At the beginning, I was just getting sent parts where there’s loads of nudity.
— Powley
“There’s chewing gum back here,” Powley said, taking a piece from an already-opened package. She smoothed out her dress and took a moment to admire it.
“Isn’t it sick?” she asked. “It’s influenced by cowboys and princesses. That’s kind of how I consider myself. Half cowboy and half princess.”
Even though she traveled to umpteen film festivals on the “Diary of a Teenage Girl” press tour, this marked her first visit to the one in Toronto, which traditionally kicks off the awards circuit. “I think it suits Toronto, whatever that means,” she said of “Carrie Pilby,” which is still seeking theatrical distribution. “That’s just something people say.”
After “Diary,” she had trouble settling on a film she wanted to do next. Most of the scripts she was offered required her to play someone especially young, or get naked, like she did in the Marielle Heller film.
“At the beginning, I was just getting sent parts where there’s loads of nudity,” she recalled. “It was like, ‘Oh, she does that. She’ll get her [breasts] out!’”
She liked “Carrie Pilby,” which is based on Caren Lissner’s bestselling 2003 coming-of-age novel, because the character is supposed to be a genius. She liked the idea of saying lines in which she recites the formulas for alcohol compounds. Powley herself, who grew up in London, never attended college.
“I was meant to,” she said. “I was going to go study history and politics. I wanted to be prime minister. And then it just failed.”
She was never a bad student, though. She said she didn’t have a lot of friends in high school because she was so geeky.
“I was really small,” she explained. “I was one of those really small people with a really big rucksack that kind of bobbed along and ate lunch in the library.”
Though she didn’t head off to the ivy-covered grounds of an elite university like Carrie, Powley could relate to the character’s loneliness. At 18, she moved to New York for eight months to do a show on Broadway, and she spent most of it completely on her own, reading and going to museums to fill the time.
She looked out the window of the car, which was idling in traffic.
“Where are we going, though, actually?” she asked one of her representatives, who replied with the name of the place that was hosting the afterparty. She seemed resigned to follow her team’s instructions on where she needed to be. Earlier that day, when she’d started to have her makeup done for the event, she said she just closed her eyes and said, “Literally, do whatever.”
She asked a publicist for her purse and pulled her cellphone out, flipping to Instagram, where she has 18,000 followers.
“I Instagram about women’s stuff,” she said with a smile. “You know, like, women’s stuff? Like power to the women? Feminism?”
She said she would not use her iPhone to Google early reviews of “Carrie Pilby” later that day.
“Damaging stuff,” she insisted. “I just don’t see the point. Sometimes, if someone is really nice, it can be damaging as well. If someone’s like, ‘Oh, she’s really amazing doing this one thing,’ guarantee you’ll never be able to do it again. Nothing’s organic anymore if you start reading what people are saying.”

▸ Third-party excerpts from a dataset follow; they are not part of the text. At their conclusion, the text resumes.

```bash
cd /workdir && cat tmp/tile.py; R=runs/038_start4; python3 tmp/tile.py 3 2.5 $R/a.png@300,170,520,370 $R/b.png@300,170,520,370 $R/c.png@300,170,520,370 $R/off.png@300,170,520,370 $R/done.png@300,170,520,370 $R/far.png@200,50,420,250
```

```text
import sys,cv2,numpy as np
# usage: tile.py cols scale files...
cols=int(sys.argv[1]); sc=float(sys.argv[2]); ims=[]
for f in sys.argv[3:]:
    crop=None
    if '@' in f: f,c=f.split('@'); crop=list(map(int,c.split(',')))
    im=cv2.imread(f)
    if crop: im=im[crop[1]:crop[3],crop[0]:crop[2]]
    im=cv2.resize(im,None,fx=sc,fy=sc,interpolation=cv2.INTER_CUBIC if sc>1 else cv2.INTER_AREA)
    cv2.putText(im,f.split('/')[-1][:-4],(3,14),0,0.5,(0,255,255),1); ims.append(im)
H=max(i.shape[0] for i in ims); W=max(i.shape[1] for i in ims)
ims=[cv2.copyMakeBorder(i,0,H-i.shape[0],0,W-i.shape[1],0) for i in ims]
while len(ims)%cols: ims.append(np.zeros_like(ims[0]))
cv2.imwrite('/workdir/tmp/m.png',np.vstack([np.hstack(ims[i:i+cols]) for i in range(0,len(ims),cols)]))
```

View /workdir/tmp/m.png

A minute later, the car pulled up to the party venue. She posed for some pictures on a step-and-repeat, hiked up her skirt again and went inside, where she promptly sidled up to the bar and ordered something clear with three slices of lime.

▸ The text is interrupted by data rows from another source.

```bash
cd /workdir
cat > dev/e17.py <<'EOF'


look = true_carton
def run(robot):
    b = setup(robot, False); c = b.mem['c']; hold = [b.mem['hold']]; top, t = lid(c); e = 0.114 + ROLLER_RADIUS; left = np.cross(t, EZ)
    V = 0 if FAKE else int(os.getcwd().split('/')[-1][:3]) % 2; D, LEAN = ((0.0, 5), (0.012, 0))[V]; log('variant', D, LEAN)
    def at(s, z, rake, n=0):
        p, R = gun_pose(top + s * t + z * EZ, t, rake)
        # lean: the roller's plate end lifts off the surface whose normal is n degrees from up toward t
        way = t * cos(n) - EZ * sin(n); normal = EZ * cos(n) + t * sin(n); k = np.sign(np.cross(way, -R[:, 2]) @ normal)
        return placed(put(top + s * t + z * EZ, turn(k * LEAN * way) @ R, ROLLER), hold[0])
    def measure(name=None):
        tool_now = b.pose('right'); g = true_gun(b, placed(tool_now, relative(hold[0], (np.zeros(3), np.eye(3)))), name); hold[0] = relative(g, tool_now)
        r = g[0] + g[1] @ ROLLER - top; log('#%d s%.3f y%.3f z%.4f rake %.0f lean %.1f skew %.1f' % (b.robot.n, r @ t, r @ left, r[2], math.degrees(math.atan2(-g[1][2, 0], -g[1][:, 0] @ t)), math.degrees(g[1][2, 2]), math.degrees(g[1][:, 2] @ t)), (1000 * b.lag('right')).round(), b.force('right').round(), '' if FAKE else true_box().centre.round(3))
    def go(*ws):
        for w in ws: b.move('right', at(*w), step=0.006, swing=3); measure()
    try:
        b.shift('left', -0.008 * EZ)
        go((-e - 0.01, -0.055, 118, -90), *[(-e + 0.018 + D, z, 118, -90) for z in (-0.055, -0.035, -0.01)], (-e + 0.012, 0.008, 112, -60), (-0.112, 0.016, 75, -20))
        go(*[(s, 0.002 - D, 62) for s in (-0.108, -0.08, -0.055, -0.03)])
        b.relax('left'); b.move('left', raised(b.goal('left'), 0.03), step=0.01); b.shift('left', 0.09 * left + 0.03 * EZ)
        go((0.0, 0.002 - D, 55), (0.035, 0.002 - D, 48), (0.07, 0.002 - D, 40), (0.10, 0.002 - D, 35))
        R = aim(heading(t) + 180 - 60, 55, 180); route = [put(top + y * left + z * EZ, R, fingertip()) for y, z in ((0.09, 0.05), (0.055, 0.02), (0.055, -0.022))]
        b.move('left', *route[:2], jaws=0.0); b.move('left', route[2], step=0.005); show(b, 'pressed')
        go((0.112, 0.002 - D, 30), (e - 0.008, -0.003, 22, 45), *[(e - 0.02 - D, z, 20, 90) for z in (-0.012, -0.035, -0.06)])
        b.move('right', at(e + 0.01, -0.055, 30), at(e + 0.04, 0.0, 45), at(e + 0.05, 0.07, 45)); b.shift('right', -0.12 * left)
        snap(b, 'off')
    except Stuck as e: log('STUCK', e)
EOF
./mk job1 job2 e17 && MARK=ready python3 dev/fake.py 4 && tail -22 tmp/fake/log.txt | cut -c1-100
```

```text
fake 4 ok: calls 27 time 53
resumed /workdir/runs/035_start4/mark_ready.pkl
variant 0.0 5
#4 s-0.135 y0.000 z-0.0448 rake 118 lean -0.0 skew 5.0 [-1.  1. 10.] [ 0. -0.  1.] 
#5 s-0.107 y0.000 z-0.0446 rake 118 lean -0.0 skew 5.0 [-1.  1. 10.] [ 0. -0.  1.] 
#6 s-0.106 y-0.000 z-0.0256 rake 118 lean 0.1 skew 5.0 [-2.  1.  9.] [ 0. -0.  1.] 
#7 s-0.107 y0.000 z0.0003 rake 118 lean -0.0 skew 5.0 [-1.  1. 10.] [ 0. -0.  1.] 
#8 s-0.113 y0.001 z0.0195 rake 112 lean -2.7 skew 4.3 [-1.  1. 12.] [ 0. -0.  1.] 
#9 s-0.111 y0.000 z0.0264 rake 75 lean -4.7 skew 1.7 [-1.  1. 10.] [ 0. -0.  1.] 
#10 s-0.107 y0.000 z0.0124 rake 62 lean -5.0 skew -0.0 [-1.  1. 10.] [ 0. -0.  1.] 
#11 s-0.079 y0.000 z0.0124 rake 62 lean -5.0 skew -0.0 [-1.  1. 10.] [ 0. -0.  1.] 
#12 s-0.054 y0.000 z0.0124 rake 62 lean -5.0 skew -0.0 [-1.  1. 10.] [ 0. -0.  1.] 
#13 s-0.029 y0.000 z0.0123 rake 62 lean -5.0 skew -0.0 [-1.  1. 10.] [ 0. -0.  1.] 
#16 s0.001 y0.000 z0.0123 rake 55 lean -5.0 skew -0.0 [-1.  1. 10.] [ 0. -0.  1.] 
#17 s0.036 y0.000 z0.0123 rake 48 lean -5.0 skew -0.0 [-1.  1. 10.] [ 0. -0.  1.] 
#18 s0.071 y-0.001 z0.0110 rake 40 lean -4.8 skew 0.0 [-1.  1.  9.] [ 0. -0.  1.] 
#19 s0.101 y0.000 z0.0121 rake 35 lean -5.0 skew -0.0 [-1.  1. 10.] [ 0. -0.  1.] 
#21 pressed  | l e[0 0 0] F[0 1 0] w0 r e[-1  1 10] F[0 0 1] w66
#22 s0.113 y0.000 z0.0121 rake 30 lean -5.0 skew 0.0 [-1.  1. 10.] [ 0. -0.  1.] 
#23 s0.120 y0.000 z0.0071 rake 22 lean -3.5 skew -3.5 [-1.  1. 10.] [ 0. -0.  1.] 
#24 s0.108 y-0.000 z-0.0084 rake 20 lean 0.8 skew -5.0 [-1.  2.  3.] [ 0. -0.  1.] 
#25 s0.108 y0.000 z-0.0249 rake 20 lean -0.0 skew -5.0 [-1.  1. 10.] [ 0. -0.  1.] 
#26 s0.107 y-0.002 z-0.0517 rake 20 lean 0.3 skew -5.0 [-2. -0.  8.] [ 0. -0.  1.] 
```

The room resembled a hip loft and was scarcely decorated, with empty Ciroc vodka bottles lining the windows. She sat on a gray couch next to one of her costars, “Saturday Night Live” cast member Vanessa Bayer, and her boyfriend, Douglas Booth. He had a movie premiering at the festival the following day, “The Limehouse Golem.” The pair met while working on a film about “Frankenstein” author Mary Shelley a few months ago.
The screenwriter of “Carrie Pilby” and her husband joined the couple and told Powley how good they thought her performance was in the movie. They said they liked how she made a character who could have been so bitter and unlikeable somehow endearing.
“I know! Done by a bad actress,” Powley joked, “she could have been really annoying.”